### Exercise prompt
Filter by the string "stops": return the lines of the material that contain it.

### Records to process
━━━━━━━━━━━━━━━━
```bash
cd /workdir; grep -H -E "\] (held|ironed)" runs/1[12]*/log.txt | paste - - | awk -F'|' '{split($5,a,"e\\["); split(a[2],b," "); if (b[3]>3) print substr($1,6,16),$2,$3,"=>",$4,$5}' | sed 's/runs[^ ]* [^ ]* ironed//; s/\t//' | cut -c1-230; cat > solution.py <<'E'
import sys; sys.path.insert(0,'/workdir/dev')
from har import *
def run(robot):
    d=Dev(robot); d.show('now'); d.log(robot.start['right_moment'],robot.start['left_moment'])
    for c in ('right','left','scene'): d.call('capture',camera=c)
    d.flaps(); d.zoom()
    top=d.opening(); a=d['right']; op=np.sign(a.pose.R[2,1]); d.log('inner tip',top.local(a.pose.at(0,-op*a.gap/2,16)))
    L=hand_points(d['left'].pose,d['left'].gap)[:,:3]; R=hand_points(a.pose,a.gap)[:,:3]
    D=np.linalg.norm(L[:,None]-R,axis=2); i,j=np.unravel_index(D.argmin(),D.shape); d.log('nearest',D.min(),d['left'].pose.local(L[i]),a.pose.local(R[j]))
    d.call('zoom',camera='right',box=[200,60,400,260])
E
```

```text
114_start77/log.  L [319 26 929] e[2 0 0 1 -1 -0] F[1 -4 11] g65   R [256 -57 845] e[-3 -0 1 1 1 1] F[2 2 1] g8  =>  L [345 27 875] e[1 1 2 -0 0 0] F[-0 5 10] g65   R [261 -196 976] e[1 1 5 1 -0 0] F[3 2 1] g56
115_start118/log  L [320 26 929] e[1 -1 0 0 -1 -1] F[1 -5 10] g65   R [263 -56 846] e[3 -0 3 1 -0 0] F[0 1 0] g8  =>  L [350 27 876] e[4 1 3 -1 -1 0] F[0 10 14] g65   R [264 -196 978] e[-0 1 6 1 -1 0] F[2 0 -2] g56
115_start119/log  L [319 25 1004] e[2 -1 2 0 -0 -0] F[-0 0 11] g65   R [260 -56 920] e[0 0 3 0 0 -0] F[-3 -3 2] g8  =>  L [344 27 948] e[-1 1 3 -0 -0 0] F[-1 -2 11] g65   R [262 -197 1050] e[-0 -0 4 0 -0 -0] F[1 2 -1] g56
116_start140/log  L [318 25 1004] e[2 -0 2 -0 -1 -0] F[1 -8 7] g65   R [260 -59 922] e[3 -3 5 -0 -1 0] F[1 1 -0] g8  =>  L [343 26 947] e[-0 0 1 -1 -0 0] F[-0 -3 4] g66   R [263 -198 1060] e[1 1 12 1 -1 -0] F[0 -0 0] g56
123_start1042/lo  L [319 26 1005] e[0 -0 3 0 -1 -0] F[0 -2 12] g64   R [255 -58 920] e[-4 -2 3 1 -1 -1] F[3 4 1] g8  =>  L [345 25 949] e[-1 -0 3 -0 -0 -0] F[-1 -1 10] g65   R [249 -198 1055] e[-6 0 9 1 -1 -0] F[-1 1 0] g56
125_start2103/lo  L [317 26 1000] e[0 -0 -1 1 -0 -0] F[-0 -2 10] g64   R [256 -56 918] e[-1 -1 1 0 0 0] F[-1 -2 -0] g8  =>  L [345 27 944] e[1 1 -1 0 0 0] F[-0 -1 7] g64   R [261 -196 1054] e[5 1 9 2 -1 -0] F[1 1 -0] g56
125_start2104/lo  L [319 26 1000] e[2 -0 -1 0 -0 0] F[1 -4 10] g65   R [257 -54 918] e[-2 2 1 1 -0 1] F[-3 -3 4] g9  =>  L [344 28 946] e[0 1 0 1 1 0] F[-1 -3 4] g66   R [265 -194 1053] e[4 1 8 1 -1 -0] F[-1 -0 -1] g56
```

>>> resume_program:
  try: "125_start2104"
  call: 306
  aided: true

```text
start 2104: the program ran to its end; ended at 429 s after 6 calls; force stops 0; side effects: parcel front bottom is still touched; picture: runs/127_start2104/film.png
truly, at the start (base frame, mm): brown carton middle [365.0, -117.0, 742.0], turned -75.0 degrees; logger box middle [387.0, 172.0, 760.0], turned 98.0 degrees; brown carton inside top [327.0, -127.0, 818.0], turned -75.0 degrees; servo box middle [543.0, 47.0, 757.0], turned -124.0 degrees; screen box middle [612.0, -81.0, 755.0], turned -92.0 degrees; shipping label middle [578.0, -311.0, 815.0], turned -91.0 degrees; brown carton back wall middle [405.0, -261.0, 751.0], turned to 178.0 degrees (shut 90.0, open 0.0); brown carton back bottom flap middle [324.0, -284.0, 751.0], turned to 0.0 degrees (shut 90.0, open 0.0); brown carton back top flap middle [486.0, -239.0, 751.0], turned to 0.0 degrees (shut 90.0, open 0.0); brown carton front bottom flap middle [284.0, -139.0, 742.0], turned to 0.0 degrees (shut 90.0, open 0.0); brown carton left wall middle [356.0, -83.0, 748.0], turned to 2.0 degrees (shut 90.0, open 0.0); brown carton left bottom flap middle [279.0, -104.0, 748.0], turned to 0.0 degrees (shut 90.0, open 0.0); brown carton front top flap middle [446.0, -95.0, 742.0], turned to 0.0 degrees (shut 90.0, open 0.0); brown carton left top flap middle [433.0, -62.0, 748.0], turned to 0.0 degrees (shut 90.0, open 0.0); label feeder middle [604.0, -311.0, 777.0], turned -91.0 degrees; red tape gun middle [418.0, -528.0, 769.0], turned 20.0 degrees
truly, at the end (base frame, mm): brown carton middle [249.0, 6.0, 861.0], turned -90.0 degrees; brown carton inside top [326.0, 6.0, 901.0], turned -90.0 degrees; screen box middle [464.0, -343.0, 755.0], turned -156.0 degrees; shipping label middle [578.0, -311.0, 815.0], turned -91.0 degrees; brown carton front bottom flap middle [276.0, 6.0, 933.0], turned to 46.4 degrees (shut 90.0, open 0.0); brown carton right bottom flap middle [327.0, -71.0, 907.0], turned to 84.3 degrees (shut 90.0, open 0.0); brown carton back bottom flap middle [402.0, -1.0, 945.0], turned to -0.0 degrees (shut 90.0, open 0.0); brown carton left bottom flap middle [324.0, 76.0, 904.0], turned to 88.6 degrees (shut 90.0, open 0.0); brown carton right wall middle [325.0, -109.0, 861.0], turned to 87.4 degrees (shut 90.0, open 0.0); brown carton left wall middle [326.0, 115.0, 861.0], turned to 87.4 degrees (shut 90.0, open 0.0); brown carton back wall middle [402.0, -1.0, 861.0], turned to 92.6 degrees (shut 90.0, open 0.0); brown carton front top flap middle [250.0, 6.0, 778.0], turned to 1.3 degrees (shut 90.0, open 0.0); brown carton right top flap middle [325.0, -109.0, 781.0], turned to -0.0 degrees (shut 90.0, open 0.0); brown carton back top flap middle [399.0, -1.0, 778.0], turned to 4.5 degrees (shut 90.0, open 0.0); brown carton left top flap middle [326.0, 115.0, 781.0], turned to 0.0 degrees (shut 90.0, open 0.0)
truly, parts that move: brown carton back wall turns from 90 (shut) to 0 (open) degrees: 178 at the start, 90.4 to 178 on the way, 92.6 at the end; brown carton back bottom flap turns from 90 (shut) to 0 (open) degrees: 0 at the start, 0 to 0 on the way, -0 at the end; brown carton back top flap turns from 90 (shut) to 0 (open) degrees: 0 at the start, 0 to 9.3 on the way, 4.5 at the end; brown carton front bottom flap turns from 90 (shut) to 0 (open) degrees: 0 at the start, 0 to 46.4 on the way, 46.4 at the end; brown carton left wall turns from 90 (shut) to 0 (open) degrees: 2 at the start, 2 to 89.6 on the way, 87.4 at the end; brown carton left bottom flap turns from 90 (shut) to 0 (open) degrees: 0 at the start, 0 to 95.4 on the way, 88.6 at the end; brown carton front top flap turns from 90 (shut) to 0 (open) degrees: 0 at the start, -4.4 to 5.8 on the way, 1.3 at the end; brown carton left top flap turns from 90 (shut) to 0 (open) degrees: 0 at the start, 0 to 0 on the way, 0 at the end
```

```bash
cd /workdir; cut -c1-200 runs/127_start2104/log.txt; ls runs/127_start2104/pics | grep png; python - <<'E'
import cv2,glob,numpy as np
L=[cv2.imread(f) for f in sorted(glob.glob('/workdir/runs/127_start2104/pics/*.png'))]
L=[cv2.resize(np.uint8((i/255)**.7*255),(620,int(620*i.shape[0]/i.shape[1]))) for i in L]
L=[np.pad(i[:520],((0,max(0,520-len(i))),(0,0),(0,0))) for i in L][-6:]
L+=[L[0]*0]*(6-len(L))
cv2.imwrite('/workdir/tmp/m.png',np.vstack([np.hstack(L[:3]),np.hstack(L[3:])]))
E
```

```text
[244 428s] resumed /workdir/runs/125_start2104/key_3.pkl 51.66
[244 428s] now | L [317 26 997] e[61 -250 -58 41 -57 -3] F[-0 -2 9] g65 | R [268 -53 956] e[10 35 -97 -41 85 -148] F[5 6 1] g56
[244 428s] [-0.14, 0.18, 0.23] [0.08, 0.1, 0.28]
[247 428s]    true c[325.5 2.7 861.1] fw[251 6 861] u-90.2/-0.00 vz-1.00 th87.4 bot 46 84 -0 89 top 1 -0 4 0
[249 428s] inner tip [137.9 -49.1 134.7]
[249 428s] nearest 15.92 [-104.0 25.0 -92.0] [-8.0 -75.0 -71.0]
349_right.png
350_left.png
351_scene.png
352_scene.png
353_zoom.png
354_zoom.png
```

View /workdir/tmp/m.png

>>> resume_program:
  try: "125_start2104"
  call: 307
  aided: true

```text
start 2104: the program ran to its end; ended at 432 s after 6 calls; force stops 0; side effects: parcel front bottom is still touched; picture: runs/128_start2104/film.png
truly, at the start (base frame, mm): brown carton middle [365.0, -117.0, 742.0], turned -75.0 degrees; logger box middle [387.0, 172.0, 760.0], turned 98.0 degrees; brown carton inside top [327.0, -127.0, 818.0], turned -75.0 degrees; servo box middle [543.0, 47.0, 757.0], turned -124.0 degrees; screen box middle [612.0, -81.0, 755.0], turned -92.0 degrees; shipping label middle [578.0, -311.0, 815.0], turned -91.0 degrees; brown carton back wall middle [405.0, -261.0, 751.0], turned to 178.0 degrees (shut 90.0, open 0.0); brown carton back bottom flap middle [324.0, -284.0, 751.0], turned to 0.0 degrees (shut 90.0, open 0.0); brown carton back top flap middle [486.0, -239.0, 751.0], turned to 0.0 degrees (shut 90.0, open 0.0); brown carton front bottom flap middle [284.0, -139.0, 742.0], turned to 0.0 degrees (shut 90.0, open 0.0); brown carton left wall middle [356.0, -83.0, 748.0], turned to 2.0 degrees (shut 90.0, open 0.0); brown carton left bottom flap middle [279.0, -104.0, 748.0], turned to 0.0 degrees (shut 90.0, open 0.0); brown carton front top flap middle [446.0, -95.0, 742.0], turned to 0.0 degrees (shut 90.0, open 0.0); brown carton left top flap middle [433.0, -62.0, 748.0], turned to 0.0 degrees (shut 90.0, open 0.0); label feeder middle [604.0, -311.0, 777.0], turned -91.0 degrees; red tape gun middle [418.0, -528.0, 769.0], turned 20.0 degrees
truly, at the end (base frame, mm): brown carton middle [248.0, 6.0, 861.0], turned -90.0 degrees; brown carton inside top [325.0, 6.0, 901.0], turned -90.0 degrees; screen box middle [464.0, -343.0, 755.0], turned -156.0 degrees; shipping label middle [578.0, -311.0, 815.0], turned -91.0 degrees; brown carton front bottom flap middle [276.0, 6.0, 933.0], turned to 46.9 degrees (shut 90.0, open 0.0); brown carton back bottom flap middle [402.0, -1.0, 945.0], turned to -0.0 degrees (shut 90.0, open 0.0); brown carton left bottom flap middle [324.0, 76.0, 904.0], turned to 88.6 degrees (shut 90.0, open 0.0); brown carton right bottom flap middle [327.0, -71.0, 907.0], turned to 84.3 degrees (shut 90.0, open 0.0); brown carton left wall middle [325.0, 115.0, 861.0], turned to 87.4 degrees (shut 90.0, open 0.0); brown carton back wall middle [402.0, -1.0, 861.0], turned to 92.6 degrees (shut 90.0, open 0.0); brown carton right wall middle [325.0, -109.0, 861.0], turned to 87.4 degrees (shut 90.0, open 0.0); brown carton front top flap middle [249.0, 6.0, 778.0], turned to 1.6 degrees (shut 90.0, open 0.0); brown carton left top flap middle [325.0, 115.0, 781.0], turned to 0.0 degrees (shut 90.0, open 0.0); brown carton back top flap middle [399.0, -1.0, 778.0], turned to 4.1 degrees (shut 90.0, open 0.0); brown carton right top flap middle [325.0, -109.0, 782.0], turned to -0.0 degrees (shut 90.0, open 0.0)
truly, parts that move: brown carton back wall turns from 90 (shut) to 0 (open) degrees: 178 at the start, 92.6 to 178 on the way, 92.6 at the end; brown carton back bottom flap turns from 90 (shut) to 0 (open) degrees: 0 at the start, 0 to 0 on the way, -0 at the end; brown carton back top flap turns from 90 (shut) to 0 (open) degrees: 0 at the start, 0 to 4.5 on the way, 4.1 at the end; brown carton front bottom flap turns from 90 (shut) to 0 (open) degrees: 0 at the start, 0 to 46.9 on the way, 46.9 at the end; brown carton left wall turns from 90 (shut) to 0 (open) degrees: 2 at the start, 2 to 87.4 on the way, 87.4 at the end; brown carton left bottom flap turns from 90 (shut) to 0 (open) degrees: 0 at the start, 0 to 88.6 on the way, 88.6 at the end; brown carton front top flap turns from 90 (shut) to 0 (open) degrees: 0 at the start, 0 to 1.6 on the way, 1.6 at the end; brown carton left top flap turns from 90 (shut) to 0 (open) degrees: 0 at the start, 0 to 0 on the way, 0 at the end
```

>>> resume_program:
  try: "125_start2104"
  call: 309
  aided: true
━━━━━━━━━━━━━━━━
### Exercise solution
start 2104: the program ran to its end; ended at 429 s after 6 calls; force stops 0; side effects: parcel front bottom is still touched; picture: runs/127_start2104/film.png
start 2104: the program ran to its end; ended at 432 s after 6 calls; force stops 0; side effects: parcel front bottom is still touched; picture: runs/128_start2104/film.png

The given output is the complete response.